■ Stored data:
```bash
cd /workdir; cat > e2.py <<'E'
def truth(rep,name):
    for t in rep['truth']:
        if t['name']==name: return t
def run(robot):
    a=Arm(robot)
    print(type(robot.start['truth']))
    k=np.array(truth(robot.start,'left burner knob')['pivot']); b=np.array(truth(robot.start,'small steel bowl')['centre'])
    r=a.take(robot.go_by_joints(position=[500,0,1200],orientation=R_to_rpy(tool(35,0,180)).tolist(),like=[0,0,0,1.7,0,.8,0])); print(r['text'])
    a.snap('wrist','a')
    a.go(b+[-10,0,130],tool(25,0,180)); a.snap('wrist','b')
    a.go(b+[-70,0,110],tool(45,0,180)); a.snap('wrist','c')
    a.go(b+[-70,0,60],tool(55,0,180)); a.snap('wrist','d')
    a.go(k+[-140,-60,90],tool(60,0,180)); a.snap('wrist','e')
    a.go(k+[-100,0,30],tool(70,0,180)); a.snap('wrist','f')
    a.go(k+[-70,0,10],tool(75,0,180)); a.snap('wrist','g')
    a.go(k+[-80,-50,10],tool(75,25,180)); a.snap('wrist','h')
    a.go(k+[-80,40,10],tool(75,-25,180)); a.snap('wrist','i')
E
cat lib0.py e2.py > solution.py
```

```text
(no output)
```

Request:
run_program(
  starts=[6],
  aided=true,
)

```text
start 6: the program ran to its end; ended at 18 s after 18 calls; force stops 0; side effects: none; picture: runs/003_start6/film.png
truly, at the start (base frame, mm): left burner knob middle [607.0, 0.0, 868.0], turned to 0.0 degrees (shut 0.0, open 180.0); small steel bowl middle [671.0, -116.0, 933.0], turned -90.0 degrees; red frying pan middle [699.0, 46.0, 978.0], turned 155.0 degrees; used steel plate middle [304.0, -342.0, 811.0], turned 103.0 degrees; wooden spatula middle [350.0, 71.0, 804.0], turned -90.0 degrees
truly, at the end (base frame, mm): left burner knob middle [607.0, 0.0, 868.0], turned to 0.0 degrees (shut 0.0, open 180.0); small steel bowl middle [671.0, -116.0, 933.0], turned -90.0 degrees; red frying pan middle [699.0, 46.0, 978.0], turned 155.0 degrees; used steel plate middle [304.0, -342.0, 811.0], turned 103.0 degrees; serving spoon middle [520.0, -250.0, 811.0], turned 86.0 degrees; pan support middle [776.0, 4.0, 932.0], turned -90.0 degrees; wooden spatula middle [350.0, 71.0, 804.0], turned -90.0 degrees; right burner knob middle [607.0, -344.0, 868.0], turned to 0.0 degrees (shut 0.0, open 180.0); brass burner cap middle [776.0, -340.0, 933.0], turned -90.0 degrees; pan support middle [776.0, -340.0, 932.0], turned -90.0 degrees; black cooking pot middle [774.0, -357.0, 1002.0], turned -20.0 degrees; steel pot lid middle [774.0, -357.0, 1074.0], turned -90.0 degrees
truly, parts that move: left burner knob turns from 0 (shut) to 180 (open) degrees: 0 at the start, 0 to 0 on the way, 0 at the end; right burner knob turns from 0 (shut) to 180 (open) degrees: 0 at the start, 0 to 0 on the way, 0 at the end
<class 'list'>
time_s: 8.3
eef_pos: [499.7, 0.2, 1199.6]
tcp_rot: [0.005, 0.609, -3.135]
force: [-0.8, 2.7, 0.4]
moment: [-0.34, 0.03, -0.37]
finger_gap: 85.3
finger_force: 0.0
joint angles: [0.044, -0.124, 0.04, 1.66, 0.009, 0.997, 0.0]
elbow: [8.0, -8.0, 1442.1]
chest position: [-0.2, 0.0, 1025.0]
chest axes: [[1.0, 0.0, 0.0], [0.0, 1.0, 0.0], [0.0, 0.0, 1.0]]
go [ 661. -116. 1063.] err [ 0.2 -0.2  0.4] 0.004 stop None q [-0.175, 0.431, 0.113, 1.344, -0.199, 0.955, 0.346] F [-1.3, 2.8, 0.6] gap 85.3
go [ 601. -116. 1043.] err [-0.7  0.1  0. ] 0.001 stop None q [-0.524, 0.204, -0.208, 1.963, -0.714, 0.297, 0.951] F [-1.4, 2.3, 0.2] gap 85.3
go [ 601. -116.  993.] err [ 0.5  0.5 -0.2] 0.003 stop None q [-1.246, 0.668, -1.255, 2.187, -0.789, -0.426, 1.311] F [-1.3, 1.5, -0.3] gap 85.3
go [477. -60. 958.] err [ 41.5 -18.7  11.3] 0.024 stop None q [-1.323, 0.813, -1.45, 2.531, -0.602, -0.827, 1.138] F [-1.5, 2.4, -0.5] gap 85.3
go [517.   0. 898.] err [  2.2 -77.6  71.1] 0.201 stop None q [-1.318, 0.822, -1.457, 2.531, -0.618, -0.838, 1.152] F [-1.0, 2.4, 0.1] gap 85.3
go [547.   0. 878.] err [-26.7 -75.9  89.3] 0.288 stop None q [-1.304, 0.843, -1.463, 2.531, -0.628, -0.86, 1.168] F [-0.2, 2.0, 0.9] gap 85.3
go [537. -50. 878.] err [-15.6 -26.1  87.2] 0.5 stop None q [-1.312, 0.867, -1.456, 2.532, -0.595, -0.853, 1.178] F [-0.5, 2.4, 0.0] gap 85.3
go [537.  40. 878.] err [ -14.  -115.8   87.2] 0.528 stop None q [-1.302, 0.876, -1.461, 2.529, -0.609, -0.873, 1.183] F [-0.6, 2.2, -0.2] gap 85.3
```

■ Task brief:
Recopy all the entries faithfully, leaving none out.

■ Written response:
```bash
cd /workdir; cat > e2.py <<'E'
def truth(rep,name):
    for t in rep['truth']:
        if t['name']==name: return t
def run(robot):
    a=Arm(robot)
    print(type(robot.start['truth']))
    k=np.array(truth(robot.start,'left burner knob')['pivot']); b=np.array(truth(robot.start,'small steel bowl')['centre'])
    r=a.take(robot.go_by_joints(position=[500,0,1200],orientation=R_to_rpy(tool(35,0,180)).tolist(),like=[0,0,0,1.7,0,.8,0])); print(r['text'])
    a.snap('wrist','a')
    a.go(b+[-10,0,130],tool(25,0,180)); a.snap('wrist','b')
    a.go(b+[-70,0,110],tool(45,0,180)); a.snap('wrist','c')
    a.go(b+[-70,0,60],tool(55,0,180)); a.snap('wrist','d')
    a.go(k+[-140,-60,90],tool(60,0,180)); a.snap('wrist','e')
    a.go(k+[-100,0,30],tool(70,0,180)); a.snap('wrist','f')
    a.go(k+[-70,0,10],tool(75,0,180)); a.snap('wrist','g')
    a.go(k+[-80,-50,10],tool(75,25,180)); a.snap('wrist','h')
    a.go(k+[-80,40,10],tool(75,-25,180)); a.snap('wrist','i')
E
cat lib0.py e2.py > solution.py
```

```text
(no output)
```

Request:
run_program(
  starts=[6],
  aided=true,
)

```text
start 6: the program ran to its end; ended at 18 s after 18 calls; force stops 0; side effects: none; picture: runs/003_start6/film.png
truly, at the start (base frame, mm): left burner knob middle [607.0, 0.0, 868.0], turned to 0.0 degrees (shut 0.0, open 180.0); small steel bowl middle [671.0, -116.0, 933.0], turned -90.0 degrees; red frying pan middle [699.0, 46.0, 978.0], turned 155.0 degrees; used steel plate middle [304.0, -342.0, 811.0], turned 103.0 degrees; wooden spatula middle [350.0, 71.0, 804.0], turned -90.0 degrees
truly, at the end (base frame, mm): left burner knob middle [607.0, 0.0, 868.0], turned to 0.0 degrees (shut 0.0, open 180.0); small steel bowl middle [671.0, -116.0, 933.0], turned -90.0 degrees; red frying pan middle [699.0, 46.0, 978.0], turned 155.0 degrees; used steel plate middle [304.0, -342.0, 811.0], turned 103.0 degrees; serving spoon middle [520.0, -250.0, 811.0], turned 86.0 degrees; pan support middle [776.0, 4.0, 932.0], turned -90.0 degrees; wooden spatula middle [350.0, 71.0, 804.0], turned -90.0 degrees; right burner knob middle [607.0, -344.0, 868.0], turned to 0.0 degrees (shut 0.0, open 180.0); brass burner cap middle [776.0, -340.0, 933.0], turned -90.0 degrees; pan support middle [776.0, -340.0, 932.0], turned -90.0 degrees; black cooking pot middle [774.0, -357.0, 1002.0], turned -20.0 degrees; steel pot lid middle [774.0, -357.0, 1074.0], turned -90.0 degrees
truly, parts that move: left burner knob turns from 0 (shut) to 180 (open) degrees: 0 at the start, 0 to 0 on the way, 0 at the end; right burner knob turns from 0 (shut) to 180 (open) degrees: 0 at the start, 0 to 0 on the way, 0 at the end
<class 'list'>
time_s: 8.3
eef_pos: [499.7, 0.2, 1199.6]
tcp_rot: [0.005, 0.609, -3.135]
force: [-0.8, 2.7, 0.4]
moment: [-0.34, 0.03, -0.37]
finger_gap: 85.3
finger_force: 0.0
joint angles: [0.044, -0.124, 0.04, 1.66, 0.009, 0.997, 0.0]
elbow: [8.0, -8.0, 1442.1]
chest position: [-0.2, 0.0, 1025.0]
chest axes: [[1.0, 0.0, 0.0], [0.0, 1.0, 0.0], [0.0, 0.0, 1.0]]
go [ 661. -116. 1063.] err [ 0.2 -0.2  0.4] 0.004 stop None q [-0.175, 0.431, 0.113, 1.344, -0.199, 0.955, 0.346] F [-1.3, 2.8, 0.6] gap 85.3
go [ 601. -116. 1043.] err [-0.7  0.1  0. ] 0.001 stop None q [-0.524, 0.204, -0.208, 1.963, -0.714, 0.297, 0.951] F [-1.4, 2.3, 0.2] gap 85.3
go [ 601. -116.  993.] err [ 0.5  0.5 -0.2] 0.003 stop None q [-1.246, 0.668, -1.255, 2.187, -0.789, -0.426, 1.311] F [-1.3, 1.5, -0.3] gap 85.3
go [477. -60. 958.] err [ 41.5 -18.7  11.3] 0.024 stop None q [-1.323, 0.813, -1.45, 2.531, -0.602, -0.827, 1.138] F [-1.5, 2.4, -0.5] gap 85.3
go [517.   0. 898.] err [  2.2 -77.6  71.1] 0.201 stop None q [-1.318, 0.822, -1.457, 2.531, -0.618, -0.838, 1.152] F [-1.0, 2.4, 0.1] gap 85.3
go [547.   0. 878.] err [-26.7 -75.9  89.3] 0.288 stop None q [-1.304, 0.843, -1.463, 2.531, -0.628, -0.86, 1.168] F [-0.2, 2.0, 0.9] gap 85.3
go [537. -50. 878.] err [-15.6 -26.1  87.2] 0.5 stop None q [-1.312, 0.867, -1.456, 2.532, -0.595, -0.853, 1.178] F [-0.5, 2.4, 0.0] gap 85.3
go [537.  40. 878.] err [ -14.  -115.8   87.2] 0.528 stop None q [-1.302, 0.876, -1.461, 2.529, -0.609, -0.873, 1.183] F [-0.6, 2.2, -0.2] gap 85.3
```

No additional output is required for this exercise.